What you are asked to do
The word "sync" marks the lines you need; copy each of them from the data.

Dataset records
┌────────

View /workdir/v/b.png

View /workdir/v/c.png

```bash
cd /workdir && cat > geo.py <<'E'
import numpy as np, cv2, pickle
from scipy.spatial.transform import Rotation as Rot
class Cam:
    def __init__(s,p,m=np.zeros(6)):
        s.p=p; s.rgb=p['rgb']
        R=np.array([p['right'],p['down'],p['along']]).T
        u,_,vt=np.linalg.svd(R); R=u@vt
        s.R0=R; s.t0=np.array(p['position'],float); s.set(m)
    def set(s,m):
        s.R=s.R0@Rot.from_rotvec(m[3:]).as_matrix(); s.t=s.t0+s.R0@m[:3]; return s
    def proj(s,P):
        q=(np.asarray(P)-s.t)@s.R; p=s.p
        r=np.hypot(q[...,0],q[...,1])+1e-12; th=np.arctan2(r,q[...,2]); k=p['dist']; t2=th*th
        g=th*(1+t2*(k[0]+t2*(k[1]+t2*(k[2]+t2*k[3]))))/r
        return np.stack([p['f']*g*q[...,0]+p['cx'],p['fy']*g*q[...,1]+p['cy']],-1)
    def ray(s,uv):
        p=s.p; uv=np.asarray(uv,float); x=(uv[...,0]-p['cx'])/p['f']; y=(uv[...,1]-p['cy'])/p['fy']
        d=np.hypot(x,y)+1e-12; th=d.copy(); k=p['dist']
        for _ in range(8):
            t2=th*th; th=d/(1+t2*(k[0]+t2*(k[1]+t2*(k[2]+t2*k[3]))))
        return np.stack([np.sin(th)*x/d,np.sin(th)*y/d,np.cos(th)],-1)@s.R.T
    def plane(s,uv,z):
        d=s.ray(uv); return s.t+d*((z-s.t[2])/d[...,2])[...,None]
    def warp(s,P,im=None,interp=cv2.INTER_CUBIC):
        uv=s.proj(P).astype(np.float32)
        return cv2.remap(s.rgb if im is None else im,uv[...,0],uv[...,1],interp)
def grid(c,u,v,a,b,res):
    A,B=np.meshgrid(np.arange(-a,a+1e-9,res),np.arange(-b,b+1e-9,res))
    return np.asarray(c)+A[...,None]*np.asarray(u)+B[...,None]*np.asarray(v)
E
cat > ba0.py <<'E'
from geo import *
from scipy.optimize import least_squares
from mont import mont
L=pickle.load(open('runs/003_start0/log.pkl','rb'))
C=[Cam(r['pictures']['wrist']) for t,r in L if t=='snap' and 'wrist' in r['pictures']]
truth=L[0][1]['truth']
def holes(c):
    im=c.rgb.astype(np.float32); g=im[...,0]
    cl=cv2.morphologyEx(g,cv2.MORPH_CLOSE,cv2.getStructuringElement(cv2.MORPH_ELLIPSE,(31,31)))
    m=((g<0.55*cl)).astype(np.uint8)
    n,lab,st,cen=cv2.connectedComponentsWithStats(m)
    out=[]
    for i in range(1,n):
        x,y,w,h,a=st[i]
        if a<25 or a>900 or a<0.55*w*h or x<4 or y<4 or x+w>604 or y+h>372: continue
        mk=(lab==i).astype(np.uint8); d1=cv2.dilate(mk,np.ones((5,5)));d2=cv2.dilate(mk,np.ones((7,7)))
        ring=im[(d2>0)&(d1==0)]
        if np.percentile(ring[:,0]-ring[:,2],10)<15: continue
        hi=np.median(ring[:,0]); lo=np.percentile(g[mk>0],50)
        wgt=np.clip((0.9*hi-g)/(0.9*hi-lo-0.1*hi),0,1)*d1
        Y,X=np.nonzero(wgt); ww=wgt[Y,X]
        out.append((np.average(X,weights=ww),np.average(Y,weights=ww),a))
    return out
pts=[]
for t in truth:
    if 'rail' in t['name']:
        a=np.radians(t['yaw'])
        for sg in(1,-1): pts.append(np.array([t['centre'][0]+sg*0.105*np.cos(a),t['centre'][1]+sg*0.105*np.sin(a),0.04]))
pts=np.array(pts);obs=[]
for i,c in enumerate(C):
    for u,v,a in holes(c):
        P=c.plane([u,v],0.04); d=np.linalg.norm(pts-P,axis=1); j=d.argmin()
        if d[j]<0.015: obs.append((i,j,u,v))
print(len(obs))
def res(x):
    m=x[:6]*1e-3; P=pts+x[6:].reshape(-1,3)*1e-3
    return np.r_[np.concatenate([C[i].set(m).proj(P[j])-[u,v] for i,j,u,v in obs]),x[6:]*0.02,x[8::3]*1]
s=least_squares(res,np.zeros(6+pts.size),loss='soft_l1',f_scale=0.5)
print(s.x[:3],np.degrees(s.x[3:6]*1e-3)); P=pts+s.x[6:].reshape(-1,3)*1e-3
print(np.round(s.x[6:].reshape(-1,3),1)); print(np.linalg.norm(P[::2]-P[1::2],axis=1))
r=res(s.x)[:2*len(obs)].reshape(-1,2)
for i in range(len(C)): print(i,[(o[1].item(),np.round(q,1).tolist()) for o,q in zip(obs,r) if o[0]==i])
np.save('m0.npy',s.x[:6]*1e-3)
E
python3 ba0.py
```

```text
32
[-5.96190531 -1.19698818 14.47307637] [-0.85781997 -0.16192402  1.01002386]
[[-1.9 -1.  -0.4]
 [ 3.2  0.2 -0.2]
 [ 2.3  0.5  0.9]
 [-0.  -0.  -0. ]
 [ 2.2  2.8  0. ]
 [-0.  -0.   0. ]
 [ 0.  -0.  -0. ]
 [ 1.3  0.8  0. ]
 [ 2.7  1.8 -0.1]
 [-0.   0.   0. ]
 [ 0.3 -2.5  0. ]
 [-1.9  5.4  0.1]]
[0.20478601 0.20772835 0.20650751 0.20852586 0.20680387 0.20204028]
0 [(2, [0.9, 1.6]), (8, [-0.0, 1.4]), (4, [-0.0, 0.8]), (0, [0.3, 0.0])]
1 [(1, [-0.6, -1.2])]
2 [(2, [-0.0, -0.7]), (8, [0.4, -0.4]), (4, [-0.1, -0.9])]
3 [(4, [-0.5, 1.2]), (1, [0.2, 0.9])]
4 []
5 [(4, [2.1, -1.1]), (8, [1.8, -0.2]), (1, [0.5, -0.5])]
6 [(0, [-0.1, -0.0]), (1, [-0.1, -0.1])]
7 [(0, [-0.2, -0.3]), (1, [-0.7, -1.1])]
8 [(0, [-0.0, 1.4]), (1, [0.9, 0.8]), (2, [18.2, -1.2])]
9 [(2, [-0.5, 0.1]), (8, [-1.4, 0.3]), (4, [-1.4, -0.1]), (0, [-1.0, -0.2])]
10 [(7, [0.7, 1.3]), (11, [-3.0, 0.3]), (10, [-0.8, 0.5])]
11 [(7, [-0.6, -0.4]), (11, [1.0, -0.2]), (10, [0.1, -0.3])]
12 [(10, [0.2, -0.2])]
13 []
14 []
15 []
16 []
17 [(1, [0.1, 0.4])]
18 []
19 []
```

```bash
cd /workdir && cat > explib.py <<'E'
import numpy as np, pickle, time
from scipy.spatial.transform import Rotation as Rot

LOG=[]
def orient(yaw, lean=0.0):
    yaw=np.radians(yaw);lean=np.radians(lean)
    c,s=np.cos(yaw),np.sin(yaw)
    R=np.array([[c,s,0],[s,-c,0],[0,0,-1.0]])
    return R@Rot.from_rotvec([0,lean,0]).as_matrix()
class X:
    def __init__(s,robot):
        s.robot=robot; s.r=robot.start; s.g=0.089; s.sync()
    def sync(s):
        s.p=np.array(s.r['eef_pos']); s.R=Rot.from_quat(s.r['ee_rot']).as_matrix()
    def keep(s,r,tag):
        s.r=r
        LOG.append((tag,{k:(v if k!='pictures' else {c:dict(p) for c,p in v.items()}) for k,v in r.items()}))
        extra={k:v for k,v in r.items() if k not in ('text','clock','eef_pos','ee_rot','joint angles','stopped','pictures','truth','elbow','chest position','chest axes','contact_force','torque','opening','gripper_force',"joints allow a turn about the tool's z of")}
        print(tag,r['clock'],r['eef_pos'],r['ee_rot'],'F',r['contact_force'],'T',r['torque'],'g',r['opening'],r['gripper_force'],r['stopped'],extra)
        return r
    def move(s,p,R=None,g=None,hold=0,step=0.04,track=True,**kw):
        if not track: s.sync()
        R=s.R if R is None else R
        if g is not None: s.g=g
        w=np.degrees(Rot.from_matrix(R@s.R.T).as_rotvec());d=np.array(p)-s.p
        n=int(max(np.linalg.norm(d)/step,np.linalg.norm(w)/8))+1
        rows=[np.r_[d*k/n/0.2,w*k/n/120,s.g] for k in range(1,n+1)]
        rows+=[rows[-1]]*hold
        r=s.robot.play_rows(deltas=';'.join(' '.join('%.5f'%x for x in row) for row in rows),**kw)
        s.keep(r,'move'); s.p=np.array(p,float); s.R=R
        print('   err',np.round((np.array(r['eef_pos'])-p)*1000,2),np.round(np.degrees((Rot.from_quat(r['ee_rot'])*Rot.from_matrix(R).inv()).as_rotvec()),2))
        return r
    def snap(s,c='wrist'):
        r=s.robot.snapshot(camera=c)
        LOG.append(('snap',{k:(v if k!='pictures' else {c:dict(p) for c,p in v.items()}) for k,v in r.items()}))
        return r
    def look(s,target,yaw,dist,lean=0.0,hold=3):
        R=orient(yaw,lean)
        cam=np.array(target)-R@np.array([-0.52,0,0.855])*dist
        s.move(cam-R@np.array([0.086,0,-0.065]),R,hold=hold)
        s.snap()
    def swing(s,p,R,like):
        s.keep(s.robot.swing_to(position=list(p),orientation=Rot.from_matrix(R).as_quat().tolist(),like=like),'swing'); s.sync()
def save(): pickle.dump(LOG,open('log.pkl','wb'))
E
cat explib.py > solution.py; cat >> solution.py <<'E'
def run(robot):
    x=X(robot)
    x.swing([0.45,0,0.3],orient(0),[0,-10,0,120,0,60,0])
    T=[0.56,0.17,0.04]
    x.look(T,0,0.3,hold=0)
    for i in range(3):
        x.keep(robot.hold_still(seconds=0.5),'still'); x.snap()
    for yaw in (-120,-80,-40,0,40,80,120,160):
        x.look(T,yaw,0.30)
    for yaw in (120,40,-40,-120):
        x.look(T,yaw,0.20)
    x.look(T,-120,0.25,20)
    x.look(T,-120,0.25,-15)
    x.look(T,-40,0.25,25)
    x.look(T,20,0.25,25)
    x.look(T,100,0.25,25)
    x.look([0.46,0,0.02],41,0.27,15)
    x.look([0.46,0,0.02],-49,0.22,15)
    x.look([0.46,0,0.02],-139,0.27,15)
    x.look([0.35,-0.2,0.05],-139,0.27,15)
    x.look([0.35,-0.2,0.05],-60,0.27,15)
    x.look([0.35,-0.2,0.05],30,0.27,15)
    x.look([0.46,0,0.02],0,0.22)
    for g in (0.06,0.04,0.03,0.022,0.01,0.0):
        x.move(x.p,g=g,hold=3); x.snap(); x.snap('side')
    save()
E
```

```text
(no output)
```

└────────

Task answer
        s.robot=robot; s.r=robot.start; s.g=0.089; s.sync()
    def sync(s):
        if not track: s.sync()
        s.keep(s.robot.swing_to(position=list(p),orientation=Rot.from_matrix(R).as_quat().tolist(),like=like),'swing'); s.sync()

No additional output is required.